Усманова, ставшая близкой подругой, угорала от Киреева, от того, как он молчит, как курит, как чистит картошку, какая у него неглаженая рубашка, из чего следует: какая Руфина шкура и какой Киреев несчастный.
Однажды подруги прошли пешком по бульварному кольцу до улицы Горького, остановились возле подземного перехода. Апрельское солнце пекло прямо в лицо. Но это не солнце – это Киреев.
Усманова добросовестно внимала подруге, потом заметила:
– Ты слишком много говоришь о себе. Чем меньше о тебе знают, тем лучше для тебя.
– Почему? – искренне удивилась Артамонова.
Есть понятие: поговорить по душам. Человек выворачивает душу, как карман, выкидывает что лишнее, наводит порядок. И можно жить дальше. У них в доме, в соседнем подъезде, проживал дипломат. Он всю жизнь был набит тайнами и секретами от макушки до белого воротничка. И под старость лет сошел с ума, заперся на даче, ни с кем не разговаривал. Боялся выболтать секрет.
Если не общаться – сойдешь с ума. Жизнь – это общение. А общение – это искренность.
Усманова, тайно верующая в Аллаха, считала иначе. Жизнь – это своего рода игра. Как в карты. Игрок держит свои карты у лица, чтобы не подглядывали. Иначе проиграешь. А Артамонова – весь свой расклад на стол.
– Видишь? – Усманова подняла со лба челку.
Артамонова ничего не увидела. Лоб Усмановой был девически чист, и вообще она походила на прехорошенькую японку с календарей.
– Ничего не вижу, – сказала Артамонова.
– Рога.
Артамонова пригляделась. Форма лба была выпуклой по бокам.

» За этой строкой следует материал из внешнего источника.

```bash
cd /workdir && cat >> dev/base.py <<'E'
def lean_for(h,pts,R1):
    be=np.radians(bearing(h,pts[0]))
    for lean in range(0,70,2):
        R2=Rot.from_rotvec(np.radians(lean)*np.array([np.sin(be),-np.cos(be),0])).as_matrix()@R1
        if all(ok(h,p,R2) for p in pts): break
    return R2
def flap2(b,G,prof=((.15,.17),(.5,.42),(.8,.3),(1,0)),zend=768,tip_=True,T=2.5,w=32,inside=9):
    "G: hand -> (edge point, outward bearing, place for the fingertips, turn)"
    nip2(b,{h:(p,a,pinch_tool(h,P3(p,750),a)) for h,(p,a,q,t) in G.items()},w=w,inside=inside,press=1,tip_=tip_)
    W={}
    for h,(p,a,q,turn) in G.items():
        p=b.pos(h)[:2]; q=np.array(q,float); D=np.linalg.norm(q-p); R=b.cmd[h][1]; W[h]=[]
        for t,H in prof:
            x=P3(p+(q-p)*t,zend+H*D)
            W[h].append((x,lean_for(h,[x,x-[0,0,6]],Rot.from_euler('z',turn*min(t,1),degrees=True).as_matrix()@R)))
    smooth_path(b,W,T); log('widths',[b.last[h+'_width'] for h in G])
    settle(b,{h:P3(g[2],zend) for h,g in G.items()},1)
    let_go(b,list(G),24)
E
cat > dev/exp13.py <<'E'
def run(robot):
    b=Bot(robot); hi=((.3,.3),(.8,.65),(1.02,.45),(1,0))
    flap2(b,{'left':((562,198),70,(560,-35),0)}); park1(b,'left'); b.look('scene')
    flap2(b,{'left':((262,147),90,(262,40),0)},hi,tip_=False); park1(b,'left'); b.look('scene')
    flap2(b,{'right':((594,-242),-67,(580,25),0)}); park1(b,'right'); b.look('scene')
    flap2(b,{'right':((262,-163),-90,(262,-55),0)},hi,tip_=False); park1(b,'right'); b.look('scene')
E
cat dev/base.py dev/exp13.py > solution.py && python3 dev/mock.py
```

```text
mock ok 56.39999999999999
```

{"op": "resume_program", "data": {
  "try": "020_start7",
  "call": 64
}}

– Пока не скажу – не заметишь. А скажу – сразу видно.
Усманова сбросила челку на лоб. Артамонова внутренне согласилась. Усманова стояла прежней прехорошенькой японкой, трогательной, как сувенирная кукла. Но рога на лбу вошли в сознание. Кукла, но с рогами.
– Поняла? – уточнила Усманова.
– Про рога?
– Про Киреева. Если не можешь терпеть – скажи ему одному. И успокойся.